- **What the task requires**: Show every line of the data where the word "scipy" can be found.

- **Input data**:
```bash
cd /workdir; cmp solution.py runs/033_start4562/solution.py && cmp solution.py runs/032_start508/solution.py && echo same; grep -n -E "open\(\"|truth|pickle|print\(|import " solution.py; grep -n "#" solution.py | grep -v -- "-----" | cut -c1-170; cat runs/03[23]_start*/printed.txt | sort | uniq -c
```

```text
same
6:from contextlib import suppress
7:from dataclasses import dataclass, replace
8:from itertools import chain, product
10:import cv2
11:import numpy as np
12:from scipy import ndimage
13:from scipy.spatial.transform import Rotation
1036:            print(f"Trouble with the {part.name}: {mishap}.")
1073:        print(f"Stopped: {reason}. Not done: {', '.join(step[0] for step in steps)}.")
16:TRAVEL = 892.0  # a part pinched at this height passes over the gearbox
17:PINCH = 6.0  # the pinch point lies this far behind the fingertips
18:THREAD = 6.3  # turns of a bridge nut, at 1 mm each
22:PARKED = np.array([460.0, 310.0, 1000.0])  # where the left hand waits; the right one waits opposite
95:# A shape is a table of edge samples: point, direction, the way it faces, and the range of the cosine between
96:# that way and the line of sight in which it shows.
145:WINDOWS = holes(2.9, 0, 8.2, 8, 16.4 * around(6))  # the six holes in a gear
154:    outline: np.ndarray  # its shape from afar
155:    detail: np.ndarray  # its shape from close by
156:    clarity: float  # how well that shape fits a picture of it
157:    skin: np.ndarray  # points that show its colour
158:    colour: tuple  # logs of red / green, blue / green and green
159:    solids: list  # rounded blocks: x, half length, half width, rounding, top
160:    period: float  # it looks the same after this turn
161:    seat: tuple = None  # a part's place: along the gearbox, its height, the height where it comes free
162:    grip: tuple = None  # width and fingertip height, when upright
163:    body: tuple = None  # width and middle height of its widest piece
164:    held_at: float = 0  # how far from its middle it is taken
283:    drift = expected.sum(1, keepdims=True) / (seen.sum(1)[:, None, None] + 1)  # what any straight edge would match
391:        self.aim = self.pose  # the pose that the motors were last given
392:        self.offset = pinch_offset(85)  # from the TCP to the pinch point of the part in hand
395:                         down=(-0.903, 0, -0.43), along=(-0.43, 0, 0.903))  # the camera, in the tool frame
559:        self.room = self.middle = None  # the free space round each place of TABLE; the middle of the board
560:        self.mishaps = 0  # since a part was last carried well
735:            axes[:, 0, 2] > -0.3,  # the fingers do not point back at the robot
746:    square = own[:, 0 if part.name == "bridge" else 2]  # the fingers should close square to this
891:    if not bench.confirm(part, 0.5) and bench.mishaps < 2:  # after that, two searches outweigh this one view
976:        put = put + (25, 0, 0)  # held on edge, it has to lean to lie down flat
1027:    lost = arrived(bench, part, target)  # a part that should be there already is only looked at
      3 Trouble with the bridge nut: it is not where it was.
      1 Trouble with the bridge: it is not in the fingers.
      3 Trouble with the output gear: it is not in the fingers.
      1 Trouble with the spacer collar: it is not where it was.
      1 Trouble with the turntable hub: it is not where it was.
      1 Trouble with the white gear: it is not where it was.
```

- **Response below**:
12:from scipy import ndimage
13:from scipy.spatial.transform import Rotation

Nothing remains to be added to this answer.